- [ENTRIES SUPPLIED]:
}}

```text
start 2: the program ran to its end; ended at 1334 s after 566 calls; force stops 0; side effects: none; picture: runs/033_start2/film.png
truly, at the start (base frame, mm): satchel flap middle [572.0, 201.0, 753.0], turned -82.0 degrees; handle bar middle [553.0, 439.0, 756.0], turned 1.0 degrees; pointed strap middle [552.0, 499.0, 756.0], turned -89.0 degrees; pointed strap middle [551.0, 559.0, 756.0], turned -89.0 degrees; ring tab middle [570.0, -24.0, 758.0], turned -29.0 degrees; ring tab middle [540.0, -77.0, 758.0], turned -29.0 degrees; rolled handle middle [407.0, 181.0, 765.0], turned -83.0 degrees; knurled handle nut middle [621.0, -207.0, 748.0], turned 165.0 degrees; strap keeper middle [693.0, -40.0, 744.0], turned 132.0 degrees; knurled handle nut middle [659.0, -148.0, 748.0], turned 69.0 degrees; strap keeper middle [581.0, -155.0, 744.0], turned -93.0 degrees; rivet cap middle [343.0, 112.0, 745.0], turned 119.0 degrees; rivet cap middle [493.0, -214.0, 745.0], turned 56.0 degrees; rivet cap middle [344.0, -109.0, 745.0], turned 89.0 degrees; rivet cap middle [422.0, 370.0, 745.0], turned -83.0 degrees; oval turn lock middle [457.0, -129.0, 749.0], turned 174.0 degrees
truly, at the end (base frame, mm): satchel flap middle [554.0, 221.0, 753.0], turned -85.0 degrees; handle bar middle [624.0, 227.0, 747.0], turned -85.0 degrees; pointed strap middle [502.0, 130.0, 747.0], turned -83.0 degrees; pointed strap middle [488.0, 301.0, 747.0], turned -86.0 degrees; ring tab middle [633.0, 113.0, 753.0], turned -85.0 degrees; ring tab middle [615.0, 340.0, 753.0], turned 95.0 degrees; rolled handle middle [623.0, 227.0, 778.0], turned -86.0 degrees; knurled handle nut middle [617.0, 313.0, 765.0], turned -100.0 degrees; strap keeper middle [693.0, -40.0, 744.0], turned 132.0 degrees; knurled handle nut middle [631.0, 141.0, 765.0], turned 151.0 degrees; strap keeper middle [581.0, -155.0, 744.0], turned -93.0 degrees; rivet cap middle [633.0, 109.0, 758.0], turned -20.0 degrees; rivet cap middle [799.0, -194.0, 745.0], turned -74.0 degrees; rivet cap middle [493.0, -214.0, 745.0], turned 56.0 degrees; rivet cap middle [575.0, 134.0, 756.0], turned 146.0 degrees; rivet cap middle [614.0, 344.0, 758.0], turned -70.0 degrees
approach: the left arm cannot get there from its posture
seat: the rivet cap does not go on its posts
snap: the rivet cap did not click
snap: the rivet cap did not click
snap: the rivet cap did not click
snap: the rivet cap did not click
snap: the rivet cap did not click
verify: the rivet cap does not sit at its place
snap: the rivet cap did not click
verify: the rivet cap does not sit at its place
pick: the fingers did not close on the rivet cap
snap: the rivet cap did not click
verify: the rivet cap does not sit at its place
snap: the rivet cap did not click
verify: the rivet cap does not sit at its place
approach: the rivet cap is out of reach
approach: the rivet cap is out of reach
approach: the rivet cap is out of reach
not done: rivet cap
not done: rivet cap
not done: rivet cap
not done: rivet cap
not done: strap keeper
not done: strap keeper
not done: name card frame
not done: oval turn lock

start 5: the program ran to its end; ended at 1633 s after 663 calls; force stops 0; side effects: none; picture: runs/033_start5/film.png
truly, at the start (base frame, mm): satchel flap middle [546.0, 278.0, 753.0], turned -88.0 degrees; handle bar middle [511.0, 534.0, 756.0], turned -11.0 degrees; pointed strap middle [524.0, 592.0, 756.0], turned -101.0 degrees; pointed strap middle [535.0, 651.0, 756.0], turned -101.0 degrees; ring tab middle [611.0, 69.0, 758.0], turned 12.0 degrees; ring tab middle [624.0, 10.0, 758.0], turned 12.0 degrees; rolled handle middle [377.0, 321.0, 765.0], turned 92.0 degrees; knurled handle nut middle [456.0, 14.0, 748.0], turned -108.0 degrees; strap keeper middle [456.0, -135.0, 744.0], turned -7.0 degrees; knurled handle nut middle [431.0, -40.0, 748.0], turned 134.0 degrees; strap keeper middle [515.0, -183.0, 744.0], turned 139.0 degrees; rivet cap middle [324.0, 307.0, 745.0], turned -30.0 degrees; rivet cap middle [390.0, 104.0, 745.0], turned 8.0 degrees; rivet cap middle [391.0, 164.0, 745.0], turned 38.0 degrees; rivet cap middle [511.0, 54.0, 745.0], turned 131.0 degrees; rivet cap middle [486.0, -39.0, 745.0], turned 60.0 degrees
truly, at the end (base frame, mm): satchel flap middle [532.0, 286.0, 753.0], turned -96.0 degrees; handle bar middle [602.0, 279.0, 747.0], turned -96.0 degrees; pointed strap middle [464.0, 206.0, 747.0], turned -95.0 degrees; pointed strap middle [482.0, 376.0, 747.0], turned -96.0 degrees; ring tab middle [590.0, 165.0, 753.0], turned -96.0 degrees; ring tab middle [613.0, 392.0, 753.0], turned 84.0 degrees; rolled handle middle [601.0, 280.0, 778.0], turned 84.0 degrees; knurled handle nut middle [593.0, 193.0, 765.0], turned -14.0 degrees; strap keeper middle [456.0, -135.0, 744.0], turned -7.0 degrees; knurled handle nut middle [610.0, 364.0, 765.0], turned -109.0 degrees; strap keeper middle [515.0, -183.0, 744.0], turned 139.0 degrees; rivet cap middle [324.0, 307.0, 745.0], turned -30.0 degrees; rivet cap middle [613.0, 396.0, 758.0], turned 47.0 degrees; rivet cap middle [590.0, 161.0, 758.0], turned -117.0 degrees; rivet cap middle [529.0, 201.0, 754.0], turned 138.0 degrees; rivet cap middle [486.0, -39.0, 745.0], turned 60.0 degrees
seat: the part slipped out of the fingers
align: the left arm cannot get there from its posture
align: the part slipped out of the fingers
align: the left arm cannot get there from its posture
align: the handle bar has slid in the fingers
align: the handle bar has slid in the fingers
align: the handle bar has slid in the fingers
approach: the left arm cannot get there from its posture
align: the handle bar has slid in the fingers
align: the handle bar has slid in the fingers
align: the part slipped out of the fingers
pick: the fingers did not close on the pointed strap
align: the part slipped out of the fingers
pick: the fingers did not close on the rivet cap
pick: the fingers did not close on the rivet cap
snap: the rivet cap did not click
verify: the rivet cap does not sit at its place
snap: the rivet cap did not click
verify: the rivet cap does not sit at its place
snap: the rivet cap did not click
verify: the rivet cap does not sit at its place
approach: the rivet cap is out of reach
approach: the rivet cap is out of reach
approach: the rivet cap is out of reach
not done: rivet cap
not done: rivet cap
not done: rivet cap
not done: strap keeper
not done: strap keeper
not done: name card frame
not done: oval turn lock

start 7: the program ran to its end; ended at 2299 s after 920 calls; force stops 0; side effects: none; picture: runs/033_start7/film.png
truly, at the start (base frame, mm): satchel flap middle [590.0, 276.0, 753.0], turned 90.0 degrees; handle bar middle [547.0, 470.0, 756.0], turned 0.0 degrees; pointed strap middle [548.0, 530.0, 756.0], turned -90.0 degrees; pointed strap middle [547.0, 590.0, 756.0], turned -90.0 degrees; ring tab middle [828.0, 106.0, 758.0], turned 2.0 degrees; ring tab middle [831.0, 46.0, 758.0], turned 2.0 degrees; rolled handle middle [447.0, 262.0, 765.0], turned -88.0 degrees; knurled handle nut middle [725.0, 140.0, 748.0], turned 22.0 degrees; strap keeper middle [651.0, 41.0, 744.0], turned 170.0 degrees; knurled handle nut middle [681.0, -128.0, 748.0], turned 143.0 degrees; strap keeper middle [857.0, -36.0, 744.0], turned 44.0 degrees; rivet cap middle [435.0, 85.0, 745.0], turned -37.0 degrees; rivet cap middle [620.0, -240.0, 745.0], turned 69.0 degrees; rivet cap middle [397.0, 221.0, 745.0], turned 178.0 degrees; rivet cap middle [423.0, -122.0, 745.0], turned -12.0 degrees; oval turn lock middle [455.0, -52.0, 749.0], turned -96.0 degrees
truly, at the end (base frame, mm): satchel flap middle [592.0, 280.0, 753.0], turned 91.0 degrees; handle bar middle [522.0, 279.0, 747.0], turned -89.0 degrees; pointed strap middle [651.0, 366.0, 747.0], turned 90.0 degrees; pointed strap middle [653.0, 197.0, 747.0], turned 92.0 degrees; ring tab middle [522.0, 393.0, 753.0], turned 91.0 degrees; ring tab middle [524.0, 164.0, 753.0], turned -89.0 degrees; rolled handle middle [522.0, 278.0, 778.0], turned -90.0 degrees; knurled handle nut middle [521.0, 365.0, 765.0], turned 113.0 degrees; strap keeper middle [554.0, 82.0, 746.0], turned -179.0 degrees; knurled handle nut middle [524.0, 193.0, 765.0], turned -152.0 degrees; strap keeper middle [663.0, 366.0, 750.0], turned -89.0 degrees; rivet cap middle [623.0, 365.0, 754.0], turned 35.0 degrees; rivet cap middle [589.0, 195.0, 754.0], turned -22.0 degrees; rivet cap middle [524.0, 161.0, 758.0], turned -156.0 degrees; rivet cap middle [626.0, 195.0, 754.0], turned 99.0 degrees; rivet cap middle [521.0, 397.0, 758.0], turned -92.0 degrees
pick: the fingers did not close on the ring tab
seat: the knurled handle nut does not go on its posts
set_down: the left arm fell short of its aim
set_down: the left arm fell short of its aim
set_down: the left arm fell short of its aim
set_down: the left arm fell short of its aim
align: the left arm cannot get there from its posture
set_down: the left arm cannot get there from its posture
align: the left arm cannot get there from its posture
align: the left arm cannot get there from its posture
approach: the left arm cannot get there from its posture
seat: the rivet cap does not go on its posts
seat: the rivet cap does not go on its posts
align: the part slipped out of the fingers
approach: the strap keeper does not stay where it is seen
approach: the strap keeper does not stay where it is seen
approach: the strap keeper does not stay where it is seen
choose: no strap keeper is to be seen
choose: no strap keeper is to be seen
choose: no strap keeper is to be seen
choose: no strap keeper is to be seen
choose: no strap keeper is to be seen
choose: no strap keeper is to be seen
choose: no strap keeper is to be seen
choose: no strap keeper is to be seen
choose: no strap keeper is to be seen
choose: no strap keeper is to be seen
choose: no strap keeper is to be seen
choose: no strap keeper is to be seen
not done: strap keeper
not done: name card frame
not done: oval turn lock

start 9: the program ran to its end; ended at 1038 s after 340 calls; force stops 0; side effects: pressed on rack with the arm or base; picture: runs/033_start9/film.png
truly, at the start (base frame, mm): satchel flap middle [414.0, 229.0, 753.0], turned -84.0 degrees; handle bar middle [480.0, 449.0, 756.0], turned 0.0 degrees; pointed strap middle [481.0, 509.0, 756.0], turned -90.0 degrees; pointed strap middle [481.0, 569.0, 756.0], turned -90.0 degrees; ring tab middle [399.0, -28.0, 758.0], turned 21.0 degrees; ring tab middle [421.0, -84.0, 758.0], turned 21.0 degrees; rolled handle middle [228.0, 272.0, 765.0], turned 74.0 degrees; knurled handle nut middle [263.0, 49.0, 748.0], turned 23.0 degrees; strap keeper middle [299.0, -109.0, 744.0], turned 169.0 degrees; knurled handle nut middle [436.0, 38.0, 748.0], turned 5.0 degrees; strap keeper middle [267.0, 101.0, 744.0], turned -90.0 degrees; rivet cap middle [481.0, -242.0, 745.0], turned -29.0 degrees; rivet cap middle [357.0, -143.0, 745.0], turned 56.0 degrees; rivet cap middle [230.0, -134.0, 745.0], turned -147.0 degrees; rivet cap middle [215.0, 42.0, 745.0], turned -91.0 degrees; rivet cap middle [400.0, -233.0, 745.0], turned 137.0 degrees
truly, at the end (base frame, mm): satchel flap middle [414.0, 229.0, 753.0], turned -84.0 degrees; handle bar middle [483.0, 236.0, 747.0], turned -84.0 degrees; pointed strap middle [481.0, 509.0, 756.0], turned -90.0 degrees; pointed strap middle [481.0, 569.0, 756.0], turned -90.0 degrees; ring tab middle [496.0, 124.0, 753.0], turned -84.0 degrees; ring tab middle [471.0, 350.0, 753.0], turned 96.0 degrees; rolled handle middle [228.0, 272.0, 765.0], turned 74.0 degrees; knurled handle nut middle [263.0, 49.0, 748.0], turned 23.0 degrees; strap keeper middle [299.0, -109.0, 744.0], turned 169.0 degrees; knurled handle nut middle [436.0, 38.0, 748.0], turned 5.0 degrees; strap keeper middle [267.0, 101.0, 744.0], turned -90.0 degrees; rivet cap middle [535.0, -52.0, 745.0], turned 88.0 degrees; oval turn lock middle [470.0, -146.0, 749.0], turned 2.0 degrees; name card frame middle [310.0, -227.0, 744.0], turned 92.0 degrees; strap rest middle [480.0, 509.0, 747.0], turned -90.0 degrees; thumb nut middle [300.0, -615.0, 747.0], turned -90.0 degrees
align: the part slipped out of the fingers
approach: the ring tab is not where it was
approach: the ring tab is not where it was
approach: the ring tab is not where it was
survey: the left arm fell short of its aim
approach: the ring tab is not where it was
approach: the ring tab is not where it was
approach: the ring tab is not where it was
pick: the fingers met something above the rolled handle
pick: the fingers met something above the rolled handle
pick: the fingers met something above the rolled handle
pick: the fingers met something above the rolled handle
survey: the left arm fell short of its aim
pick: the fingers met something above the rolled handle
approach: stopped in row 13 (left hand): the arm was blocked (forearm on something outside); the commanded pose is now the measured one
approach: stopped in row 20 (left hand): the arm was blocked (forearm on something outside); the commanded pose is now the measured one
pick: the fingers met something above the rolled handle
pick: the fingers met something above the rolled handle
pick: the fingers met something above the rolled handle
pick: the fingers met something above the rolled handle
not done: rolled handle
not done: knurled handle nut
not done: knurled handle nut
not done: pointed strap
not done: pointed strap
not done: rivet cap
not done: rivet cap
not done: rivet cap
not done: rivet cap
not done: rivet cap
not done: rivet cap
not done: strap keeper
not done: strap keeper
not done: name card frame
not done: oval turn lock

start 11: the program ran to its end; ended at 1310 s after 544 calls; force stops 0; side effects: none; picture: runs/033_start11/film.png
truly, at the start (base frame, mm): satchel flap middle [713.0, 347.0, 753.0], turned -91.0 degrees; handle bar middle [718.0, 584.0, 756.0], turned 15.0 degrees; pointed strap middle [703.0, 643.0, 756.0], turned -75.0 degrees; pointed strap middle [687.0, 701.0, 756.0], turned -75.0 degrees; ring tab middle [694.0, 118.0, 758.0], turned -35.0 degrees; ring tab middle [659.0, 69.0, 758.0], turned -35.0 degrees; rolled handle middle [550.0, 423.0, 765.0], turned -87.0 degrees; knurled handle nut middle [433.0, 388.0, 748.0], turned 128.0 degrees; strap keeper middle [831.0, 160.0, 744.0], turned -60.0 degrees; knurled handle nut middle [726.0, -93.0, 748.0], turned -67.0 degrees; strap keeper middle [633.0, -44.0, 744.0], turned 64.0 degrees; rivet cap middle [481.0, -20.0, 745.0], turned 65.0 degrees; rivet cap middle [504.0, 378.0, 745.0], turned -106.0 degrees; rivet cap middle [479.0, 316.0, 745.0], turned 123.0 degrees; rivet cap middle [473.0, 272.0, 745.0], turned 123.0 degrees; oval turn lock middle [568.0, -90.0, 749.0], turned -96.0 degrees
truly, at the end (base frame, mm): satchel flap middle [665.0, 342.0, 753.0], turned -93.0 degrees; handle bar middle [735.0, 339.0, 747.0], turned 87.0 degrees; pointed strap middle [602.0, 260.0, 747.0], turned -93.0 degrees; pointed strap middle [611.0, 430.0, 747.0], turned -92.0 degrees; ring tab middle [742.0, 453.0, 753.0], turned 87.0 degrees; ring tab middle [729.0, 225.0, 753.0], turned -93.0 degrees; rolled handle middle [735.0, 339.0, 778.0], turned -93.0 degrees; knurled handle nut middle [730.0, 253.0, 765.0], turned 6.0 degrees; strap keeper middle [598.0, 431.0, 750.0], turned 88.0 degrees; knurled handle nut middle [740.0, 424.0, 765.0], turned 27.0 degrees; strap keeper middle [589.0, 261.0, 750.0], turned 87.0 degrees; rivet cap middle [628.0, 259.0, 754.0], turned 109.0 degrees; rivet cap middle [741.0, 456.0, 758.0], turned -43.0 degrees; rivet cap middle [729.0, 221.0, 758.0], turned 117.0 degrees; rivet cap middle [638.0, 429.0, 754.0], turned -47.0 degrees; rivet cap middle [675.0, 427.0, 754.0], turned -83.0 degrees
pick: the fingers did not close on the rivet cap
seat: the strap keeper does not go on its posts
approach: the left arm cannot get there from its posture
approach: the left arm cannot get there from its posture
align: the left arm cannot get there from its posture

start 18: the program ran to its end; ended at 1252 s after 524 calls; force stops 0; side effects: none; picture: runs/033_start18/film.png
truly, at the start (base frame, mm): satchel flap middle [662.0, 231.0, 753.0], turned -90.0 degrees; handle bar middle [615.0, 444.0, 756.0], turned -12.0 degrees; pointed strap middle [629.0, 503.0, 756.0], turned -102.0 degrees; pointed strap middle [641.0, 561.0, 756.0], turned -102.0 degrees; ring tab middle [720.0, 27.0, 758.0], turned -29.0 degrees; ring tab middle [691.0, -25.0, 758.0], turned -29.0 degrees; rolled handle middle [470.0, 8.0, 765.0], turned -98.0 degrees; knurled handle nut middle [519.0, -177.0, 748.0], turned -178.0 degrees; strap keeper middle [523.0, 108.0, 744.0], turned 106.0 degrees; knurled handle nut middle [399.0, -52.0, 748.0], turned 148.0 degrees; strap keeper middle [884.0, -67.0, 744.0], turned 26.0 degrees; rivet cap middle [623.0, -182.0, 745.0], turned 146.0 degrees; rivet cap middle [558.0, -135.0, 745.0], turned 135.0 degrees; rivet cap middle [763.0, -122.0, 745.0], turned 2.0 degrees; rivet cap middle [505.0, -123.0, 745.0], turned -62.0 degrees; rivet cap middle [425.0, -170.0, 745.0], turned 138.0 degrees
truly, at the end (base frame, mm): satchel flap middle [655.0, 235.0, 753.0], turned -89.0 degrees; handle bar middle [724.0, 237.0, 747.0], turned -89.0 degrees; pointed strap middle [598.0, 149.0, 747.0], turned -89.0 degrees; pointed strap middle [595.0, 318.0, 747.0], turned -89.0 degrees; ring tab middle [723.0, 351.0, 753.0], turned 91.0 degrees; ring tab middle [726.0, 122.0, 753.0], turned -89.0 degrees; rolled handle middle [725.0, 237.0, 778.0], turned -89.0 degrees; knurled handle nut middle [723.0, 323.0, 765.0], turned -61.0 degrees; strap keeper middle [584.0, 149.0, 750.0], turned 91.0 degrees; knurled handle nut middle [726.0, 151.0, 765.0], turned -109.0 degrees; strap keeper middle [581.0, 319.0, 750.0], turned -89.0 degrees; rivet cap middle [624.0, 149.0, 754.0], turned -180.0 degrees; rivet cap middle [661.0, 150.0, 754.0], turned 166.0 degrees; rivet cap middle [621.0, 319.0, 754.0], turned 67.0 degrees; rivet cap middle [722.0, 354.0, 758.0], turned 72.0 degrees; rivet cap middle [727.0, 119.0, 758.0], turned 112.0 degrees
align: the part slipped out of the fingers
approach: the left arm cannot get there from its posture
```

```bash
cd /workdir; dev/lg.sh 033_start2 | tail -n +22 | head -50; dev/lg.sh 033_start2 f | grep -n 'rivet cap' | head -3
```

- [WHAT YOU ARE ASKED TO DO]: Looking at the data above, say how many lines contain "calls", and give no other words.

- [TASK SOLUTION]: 6